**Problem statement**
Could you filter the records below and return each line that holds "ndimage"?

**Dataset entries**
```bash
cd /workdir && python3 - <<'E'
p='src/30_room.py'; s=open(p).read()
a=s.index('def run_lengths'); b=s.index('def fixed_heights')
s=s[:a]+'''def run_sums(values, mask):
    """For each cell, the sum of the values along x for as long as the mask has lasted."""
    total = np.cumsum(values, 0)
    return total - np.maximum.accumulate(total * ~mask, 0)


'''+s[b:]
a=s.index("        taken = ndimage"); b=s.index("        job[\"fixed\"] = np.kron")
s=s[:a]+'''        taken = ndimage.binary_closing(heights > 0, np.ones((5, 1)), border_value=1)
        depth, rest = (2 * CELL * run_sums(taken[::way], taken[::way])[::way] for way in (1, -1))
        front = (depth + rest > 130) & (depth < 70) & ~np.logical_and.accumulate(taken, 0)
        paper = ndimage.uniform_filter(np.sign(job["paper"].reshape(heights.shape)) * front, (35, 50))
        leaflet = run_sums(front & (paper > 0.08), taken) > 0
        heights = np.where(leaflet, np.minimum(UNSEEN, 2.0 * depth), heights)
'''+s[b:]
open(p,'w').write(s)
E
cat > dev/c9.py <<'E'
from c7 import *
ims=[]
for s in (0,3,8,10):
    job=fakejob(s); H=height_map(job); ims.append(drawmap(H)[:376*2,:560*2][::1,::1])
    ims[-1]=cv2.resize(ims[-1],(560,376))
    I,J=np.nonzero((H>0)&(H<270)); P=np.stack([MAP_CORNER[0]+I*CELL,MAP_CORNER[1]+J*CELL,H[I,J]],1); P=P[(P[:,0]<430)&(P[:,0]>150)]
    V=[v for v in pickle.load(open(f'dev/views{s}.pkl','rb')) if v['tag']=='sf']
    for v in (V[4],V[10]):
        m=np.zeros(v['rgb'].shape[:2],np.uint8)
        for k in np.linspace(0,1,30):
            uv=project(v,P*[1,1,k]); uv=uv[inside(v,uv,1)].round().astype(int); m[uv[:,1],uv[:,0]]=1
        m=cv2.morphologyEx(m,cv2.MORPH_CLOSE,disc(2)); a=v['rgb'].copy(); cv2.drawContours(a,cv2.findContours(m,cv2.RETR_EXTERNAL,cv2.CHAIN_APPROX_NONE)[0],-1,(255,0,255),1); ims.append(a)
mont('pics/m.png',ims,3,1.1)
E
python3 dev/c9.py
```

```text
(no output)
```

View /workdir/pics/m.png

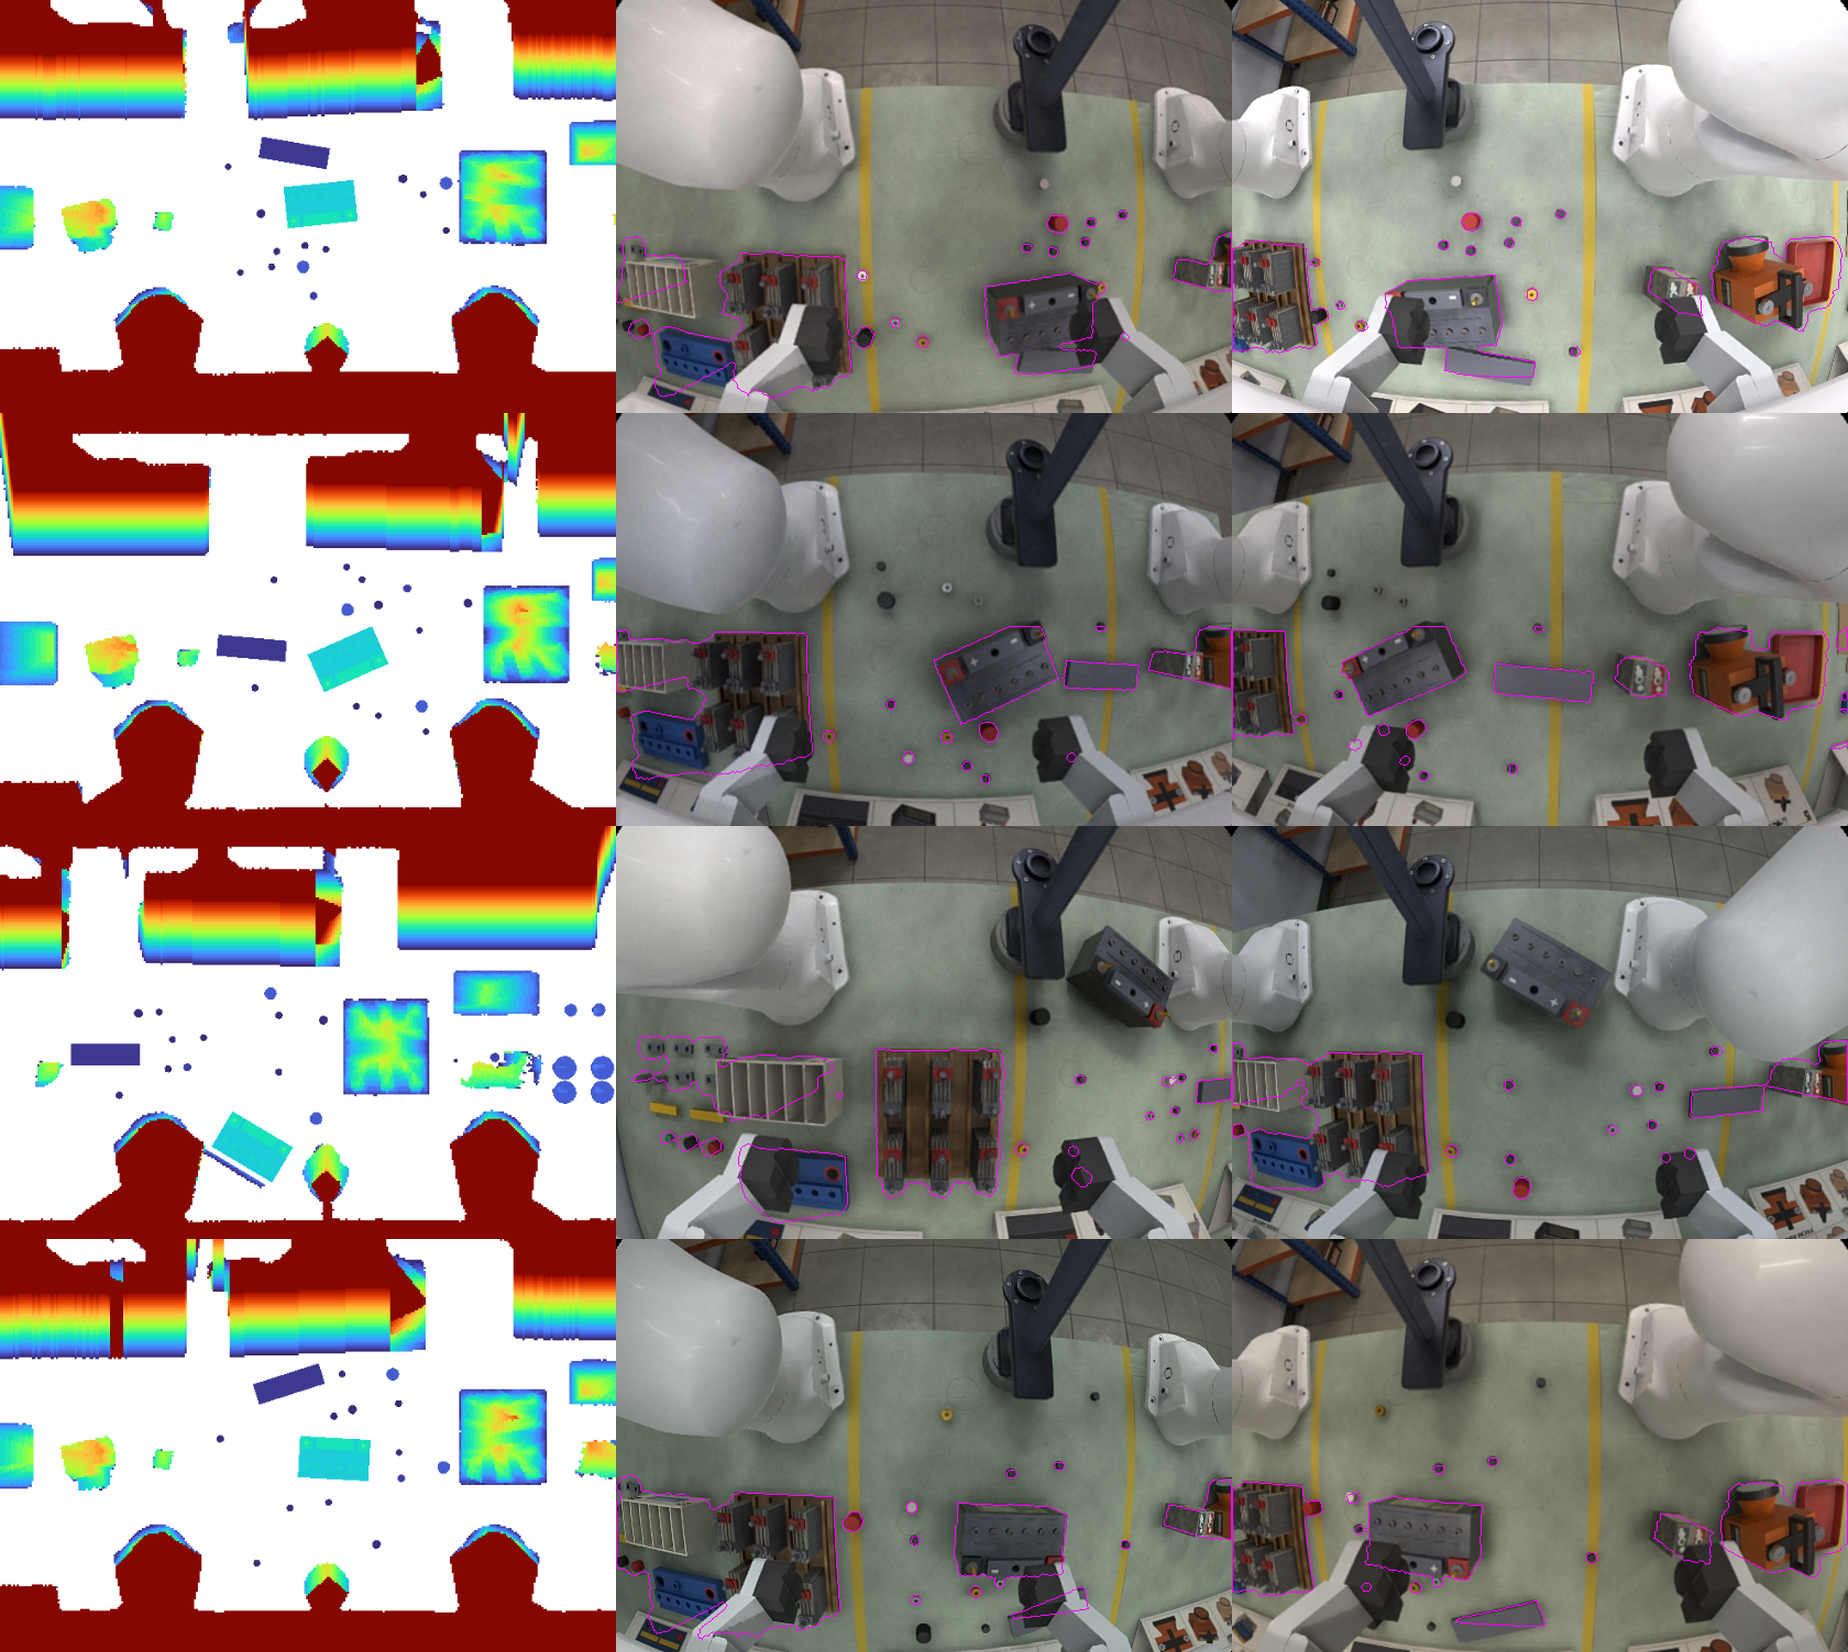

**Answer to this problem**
a=s.index("        taken = ndimage"); b=s.index("        job[\"fixed\"] = np.kron")
s=s[:a]+'''        taken = ndimage.binary_closing(heights > 0, np.ones((5, 1)), border_value=1)
        paper = ndimage.uniform_filter(np.sign(job["paper"].reshape(heights.shape)) * front, (35, 50))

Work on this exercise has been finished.